Seeing examples of early writing from these four areas together in one place, you can’t fail to be impressed by the wonder of human creativity in these independent inventions that fundamentally transformed the very nature of civilization
The ability to represent language graphically, to make language visible, stands as one of humanity’s greatest intellectual and cultural achievements. Given in conjunction with the special exhibit, Visible Language, this lecture explores how and why humans first invented writing by comparing the Mesopotamian, Egyptian, Chinese, and Mesoamerican inventions–the four instances in history when writing was invented–out of nothing. In this lecture, Christopher Woods discusses cultural contexts and structural features of each of these systems, focusing on important similarities and differences between them.
UPDATE: A recent article discusses the positives and some negatives of the new exhibit.
The Miqra’ Group has a two-year plan for reading the entire Hebrew Bible. (HT: Charles)

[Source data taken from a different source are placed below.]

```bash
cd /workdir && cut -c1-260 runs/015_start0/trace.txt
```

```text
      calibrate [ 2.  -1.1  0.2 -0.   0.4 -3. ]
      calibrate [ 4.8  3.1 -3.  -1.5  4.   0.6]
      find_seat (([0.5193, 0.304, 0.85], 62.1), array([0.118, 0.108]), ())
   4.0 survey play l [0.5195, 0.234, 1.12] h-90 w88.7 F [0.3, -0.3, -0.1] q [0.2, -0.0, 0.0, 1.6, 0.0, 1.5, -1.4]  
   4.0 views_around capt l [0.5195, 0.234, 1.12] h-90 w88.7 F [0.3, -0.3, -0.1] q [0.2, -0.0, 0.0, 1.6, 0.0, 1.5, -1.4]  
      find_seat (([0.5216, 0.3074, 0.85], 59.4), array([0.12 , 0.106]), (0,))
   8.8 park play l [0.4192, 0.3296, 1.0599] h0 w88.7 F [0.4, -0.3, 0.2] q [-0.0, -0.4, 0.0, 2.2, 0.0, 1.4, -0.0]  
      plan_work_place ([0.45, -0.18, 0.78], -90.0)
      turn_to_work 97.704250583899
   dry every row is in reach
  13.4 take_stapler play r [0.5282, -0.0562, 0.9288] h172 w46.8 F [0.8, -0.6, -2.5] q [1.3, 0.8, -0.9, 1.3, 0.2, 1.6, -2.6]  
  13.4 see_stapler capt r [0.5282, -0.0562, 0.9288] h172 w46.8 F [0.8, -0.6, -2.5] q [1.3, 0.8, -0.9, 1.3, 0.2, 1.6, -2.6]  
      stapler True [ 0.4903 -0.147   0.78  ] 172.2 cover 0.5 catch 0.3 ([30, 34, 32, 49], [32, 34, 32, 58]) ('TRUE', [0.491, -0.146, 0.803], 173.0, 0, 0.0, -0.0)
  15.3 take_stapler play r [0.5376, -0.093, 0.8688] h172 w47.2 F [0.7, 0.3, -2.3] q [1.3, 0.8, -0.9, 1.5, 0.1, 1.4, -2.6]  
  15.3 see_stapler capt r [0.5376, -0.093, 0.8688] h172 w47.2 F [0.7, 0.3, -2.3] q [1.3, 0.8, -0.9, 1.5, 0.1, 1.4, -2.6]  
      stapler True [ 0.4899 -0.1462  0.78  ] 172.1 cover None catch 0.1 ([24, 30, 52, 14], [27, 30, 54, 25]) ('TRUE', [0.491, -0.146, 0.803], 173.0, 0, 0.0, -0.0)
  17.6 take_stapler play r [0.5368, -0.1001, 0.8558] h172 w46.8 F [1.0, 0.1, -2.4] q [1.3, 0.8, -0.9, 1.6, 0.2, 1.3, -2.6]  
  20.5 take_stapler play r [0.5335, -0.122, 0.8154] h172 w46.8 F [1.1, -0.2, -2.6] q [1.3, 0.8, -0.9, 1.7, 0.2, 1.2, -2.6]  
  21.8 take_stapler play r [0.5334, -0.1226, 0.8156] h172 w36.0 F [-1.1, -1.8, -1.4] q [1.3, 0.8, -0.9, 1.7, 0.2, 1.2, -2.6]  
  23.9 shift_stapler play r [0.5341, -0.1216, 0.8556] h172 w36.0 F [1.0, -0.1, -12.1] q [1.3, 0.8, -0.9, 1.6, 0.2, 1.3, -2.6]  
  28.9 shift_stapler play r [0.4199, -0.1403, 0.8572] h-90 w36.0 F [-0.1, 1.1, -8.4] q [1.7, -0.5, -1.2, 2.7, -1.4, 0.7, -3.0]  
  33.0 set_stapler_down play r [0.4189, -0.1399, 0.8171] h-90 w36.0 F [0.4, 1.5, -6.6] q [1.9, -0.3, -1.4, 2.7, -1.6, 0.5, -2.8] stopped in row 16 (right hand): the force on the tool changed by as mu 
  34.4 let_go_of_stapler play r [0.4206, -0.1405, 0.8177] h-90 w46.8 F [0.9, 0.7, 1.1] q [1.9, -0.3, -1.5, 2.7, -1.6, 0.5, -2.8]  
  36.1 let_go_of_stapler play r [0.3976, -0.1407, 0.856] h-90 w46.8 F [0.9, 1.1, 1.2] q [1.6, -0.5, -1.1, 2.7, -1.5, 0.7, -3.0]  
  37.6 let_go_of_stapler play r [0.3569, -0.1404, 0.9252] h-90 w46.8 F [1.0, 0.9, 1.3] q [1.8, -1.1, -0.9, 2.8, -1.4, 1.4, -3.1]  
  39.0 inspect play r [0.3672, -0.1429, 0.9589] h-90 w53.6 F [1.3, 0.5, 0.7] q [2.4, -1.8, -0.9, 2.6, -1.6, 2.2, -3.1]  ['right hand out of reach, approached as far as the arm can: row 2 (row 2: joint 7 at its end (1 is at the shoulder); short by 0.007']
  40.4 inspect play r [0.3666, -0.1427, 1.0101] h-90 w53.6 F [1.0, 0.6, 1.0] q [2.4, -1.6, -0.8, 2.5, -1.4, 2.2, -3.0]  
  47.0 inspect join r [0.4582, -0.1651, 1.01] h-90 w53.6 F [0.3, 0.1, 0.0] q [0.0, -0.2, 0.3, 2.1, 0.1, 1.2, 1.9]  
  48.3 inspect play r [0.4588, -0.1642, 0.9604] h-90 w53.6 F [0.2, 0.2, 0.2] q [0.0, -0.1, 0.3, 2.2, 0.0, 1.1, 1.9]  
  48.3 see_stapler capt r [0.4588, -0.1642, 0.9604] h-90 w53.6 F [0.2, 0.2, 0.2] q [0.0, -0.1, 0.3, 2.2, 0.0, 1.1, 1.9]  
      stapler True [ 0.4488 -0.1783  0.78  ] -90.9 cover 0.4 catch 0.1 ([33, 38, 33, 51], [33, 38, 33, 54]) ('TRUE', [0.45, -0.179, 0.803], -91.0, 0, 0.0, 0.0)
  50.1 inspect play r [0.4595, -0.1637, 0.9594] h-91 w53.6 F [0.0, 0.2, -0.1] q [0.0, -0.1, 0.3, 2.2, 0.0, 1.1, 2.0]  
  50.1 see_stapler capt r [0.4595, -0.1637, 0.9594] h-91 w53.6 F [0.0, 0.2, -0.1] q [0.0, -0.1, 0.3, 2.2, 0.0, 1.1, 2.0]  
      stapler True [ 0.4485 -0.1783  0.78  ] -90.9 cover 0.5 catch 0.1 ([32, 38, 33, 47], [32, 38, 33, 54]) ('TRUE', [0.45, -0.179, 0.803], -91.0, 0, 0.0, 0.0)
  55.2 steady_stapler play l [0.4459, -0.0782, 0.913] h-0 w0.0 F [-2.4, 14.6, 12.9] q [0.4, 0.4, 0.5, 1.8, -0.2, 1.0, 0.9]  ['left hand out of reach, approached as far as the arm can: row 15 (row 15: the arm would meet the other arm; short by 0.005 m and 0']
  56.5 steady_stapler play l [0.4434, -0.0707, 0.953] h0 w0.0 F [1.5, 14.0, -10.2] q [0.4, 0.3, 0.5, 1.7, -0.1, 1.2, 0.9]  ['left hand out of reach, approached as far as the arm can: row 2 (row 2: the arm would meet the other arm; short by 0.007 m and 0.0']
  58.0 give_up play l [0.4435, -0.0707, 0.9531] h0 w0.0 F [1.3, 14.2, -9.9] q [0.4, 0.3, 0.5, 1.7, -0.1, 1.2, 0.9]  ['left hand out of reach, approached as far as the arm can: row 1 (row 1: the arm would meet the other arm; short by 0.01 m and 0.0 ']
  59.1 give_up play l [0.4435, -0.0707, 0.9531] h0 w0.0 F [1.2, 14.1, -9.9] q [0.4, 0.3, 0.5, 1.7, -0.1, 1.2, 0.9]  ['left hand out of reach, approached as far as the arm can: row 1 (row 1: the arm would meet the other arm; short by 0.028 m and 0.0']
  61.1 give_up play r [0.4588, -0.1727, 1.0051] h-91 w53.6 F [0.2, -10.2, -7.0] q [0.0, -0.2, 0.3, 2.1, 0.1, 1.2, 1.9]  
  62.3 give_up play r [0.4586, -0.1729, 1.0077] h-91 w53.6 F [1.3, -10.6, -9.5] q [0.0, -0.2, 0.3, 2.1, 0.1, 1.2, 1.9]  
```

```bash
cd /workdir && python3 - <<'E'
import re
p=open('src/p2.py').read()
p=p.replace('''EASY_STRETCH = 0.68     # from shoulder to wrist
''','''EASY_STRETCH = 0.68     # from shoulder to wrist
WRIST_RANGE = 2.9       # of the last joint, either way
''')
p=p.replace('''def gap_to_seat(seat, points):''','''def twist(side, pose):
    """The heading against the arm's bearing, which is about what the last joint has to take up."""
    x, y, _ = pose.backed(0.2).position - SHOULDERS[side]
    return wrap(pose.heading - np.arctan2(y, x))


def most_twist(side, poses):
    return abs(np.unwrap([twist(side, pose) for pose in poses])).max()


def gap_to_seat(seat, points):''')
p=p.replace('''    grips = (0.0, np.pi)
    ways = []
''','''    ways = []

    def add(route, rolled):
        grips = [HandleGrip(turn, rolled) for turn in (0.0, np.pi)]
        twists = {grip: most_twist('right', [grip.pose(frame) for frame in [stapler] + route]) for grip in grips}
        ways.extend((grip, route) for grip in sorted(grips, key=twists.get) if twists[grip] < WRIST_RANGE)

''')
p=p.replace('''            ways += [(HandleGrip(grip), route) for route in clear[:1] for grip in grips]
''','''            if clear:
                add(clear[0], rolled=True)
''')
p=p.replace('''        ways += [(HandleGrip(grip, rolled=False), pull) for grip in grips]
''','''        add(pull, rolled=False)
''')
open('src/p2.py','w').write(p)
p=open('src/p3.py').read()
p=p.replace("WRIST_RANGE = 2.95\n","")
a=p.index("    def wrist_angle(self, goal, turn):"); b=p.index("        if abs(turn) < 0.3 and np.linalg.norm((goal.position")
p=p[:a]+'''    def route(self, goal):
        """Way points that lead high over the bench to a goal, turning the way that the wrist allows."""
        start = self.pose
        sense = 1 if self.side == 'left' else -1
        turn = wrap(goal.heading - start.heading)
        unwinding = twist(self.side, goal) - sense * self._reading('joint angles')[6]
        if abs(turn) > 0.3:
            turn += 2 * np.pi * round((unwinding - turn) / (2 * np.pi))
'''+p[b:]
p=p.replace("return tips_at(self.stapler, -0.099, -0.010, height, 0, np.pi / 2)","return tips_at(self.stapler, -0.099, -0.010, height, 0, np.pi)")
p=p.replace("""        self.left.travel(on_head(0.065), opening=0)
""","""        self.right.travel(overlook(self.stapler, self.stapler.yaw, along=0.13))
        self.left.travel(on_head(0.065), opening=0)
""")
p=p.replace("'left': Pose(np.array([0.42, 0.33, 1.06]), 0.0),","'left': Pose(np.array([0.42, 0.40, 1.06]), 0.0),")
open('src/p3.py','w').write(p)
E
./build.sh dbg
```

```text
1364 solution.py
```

LiveScience posted a short Q&A with Gonzalo Rubio about working in dead languages. In response to a question about what it is like to study a dead langauge, Rubio said, “In many regards, we are resuscitating a dead civilization through the understanding of its dead languages.” He continued:
When one studies an economic document from ancient Mesopotamia, there are names of individuals entering a contract or making a purchase, normally in front of a number of named witnesses: These are all people who lived three or four thousand years ago, people whose names were forgotten and buried in the sand until modern scholars brought them back to a modicum of life in their articles and books. When an assyriologist holds a tablet inscribed with cuneiform characters, be it in Sumerian or in Akkadian, there is a chance that she or he may be the first person to read that text again after millennia of oblivion. Even if one is not the epigrapher who first looks at the tablets found at an archaeological site, even as a scholar reading texts at a museum, there is an overwhelming feeling of discovery and recovery, the excitement of bringing a civilization back to life by understanding it, text by text, tablet by tablet.
Finally, Pete Bekins has continued his helpful series of article/book summaries with a brief discussion of Blau’s Phonology and Morphology of Biblical Hebrew. Pete’s assessment of the book is spot on. I agree that it is good to have this title finally published in English, but it exposes the unfortunate state of affairs in the study of Biblical Hebrew phonology and morphology.